とにかく1度落ち着いて考えよう。名前を返却とかは……流石に無理か。だとすれば、どうする…? 人に名前を貰ったなんて、絶対怒られる案件だろうし、妖精の集落? みたいな場所に帰ったらどんな扱いされるかわかんねえぞ。そもそも何でこんな所を迂路つてるんだ? この近くに妖精の村でもあるのか? いや…それはねえな。この森は完全に人間の生活圏の内側だ、亜人とは住み分けが完全にされちまってるからこの近くに住処が有る可能性は限りなくゼロだと言って良い。
とすると、白雪は住処か群れからはぐれて来たって事かな? ん? 白雪が肯定してるっぽい感情を流して来てる…。ああ、そっか、俺の思考の一部も白雪に渡されてるのから、反応返してくれたのか。
うーん…。コレ、連れてくしかねえかなあ。妖精の集落だか群れだかの場所まで連れてって、俺も一緒に謝るってのが1番良い形かなあ…。まあ、相手が人間の俺に会ってくれるかどうは別として。
「なあ白雪、お前さえ良ければ俺達と一緒に来ないか?」
「連れて行くのですか?」
「ああ。ダメか?」
「いえ、マスターがそう判断されたのであれば問題ありません」
白雪の体が黄色になり、思考の波に乗って「嬉しい。一緒に居る」、そんな感じの感情が流れてくる。

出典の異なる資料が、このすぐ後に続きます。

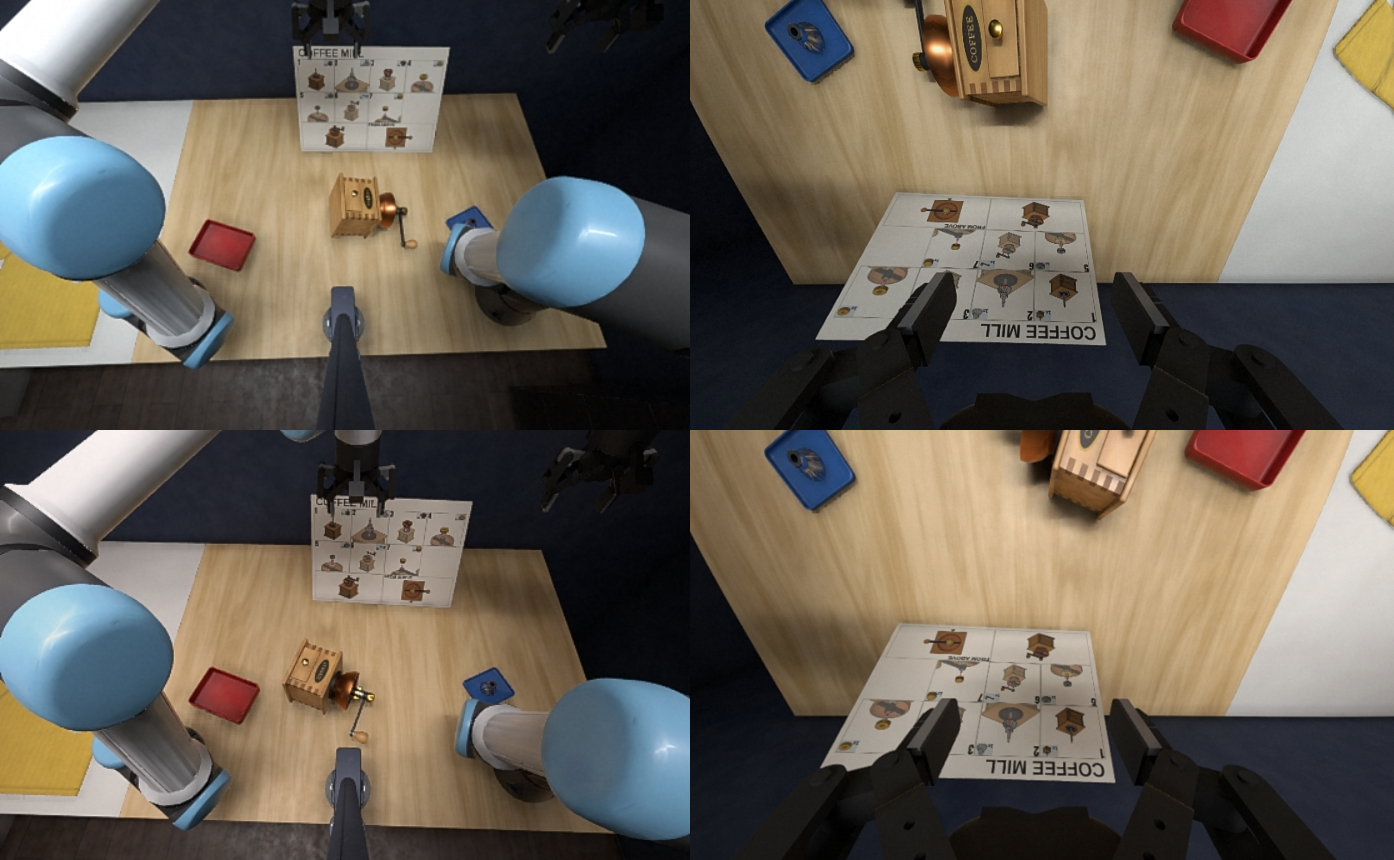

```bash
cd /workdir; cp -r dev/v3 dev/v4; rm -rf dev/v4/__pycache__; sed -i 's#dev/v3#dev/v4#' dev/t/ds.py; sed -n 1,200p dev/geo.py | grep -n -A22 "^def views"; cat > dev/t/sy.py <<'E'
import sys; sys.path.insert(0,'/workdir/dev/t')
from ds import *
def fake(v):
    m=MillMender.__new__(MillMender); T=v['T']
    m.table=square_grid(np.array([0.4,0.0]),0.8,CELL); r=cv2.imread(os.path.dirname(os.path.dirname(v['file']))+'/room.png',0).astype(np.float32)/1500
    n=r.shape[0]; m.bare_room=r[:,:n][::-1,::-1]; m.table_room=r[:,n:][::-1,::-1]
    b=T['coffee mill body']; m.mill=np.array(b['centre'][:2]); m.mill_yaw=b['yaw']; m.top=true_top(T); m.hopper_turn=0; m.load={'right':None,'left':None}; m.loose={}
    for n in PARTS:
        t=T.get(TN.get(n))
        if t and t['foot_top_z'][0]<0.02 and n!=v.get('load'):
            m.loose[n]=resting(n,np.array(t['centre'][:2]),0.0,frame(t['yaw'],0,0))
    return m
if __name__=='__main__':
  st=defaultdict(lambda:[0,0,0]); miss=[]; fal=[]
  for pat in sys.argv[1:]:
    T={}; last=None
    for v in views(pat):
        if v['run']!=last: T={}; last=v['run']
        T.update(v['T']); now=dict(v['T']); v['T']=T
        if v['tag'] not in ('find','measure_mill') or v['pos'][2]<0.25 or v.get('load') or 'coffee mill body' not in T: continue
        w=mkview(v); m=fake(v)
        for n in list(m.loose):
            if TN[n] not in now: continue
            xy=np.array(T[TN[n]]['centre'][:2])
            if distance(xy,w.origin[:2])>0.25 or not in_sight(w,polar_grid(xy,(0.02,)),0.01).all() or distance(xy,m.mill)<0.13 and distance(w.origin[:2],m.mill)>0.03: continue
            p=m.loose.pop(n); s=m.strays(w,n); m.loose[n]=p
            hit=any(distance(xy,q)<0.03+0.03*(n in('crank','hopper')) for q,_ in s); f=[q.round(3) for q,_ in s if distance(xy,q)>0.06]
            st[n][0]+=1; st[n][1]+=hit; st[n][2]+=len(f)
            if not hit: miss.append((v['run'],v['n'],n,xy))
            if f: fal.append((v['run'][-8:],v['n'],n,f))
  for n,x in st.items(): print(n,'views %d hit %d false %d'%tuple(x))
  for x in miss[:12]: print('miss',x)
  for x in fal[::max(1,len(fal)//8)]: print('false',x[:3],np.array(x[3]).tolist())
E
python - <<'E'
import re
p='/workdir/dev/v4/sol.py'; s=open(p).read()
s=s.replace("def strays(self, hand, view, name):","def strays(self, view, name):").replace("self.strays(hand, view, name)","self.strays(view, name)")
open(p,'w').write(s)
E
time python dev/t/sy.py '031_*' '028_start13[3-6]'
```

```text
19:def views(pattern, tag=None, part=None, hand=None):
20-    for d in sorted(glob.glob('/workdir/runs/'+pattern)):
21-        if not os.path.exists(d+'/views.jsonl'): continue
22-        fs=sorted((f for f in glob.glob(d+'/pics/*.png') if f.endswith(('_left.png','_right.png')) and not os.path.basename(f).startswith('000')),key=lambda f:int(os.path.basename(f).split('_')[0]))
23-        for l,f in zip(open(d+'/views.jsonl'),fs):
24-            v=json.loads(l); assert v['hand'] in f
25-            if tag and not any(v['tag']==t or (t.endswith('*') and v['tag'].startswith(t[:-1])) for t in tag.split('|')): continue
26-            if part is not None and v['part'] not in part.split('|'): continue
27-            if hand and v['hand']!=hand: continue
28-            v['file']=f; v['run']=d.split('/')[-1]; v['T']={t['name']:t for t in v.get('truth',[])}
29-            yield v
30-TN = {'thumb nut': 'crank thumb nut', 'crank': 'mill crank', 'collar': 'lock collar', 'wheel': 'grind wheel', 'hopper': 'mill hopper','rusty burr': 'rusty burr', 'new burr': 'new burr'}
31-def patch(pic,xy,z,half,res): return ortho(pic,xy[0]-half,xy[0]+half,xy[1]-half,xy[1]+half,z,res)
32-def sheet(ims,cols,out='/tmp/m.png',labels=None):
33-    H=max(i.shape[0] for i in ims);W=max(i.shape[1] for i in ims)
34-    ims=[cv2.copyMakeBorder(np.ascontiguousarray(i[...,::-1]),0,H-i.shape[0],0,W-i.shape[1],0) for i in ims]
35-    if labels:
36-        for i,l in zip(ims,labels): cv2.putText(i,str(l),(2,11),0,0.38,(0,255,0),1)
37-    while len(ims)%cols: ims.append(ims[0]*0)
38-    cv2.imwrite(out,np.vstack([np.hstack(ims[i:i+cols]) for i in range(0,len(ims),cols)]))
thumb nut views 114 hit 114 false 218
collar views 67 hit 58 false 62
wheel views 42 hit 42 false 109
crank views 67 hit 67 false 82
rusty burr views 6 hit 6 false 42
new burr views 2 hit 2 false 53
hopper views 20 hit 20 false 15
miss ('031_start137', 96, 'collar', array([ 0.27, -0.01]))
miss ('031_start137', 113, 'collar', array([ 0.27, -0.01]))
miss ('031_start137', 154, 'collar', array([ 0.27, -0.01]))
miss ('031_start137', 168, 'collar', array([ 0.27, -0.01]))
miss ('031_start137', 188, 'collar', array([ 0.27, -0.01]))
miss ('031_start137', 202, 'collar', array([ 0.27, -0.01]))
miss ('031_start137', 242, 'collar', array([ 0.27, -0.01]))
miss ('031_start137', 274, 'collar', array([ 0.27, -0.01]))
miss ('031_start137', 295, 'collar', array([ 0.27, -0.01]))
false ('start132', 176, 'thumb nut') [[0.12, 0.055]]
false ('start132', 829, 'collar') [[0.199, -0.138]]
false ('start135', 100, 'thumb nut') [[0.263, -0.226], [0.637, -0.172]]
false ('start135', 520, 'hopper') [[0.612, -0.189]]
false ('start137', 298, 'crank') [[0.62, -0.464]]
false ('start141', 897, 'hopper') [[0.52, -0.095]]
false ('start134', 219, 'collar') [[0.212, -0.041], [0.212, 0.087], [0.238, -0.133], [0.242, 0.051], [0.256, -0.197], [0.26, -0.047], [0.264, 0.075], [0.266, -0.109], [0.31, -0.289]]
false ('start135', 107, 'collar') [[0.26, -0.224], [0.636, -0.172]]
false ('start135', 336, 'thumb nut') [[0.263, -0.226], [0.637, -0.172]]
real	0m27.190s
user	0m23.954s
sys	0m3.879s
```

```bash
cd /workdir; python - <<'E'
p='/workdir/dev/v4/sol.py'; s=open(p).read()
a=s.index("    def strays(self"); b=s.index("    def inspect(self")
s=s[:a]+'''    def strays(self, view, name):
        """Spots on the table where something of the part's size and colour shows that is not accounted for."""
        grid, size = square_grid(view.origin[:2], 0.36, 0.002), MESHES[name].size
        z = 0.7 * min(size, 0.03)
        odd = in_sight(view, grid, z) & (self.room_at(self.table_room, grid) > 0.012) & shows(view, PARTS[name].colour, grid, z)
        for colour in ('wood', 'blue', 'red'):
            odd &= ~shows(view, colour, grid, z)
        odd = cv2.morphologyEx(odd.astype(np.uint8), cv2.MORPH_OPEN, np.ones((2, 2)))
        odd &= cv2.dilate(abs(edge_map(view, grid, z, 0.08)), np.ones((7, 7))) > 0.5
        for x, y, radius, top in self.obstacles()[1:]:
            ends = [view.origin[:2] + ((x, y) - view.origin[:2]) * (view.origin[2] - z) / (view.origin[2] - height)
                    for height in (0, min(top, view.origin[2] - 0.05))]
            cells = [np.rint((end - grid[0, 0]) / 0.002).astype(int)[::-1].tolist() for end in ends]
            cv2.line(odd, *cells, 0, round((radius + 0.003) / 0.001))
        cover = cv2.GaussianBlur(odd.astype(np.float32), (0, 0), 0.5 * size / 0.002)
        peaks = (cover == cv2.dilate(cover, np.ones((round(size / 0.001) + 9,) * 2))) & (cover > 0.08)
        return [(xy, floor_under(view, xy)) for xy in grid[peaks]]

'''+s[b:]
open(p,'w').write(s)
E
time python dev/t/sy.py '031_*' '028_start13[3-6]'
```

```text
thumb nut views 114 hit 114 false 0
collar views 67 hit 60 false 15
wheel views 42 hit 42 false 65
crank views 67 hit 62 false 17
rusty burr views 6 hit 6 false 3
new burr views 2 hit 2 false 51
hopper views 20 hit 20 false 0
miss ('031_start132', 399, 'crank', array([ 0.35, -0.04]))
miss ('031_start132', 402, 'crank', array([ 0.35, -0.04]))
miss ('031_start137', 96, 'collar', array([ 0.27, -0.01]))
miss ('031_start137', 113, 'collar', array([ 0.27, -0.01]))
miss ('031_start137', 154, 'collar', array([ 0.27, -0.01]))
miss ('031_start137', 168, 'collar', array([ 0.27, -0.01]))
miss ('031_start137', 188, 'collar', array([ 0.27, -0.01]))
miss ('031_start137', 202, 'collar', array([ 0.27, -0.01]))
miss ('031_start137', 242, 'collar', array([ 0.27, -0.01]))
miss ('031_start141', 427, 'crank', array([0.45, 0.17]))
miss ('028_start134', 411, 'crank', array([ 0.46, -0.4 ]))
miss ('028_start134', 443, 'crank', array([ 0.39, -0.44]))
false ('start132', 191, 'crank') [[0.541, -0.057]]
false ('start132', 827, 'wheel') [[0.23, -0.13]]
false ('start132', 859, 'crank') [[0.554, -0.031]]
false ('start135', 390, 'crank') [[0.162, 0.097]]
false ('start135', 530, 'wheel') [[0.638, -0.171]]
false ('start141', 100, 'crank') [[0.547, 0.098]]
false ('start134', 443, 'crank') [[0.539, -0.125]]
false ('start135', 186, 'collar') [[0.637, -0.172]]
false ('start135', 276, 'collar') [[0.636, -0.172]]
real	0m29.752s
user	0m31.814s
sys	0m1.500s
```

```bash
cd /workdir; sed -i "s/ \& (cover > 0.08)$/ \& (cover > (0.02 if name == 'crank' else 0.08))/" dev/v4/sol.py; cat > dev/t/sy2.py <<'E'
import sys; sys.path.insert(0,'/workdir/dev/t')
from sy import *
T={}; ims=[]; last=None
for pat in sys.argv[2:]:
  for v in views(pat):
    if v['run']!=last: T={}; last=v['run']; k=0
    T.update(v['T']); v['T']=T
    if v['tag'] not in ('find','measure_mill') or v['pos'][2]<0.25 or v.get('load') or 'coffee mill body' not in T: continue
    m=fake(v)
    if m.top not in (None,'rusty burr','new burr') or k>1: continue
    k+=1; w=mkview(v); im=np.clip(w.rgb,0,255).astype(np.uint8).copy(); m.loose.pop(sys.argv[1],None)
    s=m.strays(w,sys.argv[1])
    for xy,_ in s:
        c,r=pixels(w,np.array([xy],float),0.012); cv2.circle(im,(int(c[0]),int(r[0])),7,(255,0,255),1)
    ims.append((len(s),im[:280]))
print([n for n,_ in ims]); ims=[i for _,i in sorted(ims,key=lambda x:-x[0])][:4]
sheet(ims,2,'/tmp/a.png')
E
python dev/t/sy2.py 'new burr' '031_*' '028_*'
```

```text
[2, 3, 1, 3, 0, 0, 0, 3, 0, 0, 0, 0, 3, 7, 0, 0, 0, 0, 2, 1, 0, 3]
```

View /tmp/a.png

「そう言う事で、まあヨロシクな。お前さんの仲間の居る所までは、責任もって送り届けるからさ」
俺が握手代わりに体をツンツンすると、嬉しそうに黄色く光りながら俺の周りを、名前の由来になった光の粒を撒きながら飛ぶ。
「綺麗だなぁ、本当に雪みてぇだ」
「マスター、それは鱗粉です」
幻想的な雰囲気が、情緒の無いロボの一言で一瞬にして消失した。
「それと、重要なお知らせが」
「どうした?」
「後10秒程で鍋の中身が致命的に焦げます」
「ヤベェっ!?」
パンドラの報告を受けて慌てて飯の準備をする。
そして結局焦げた飯を食べる事になったのは言うまでもない。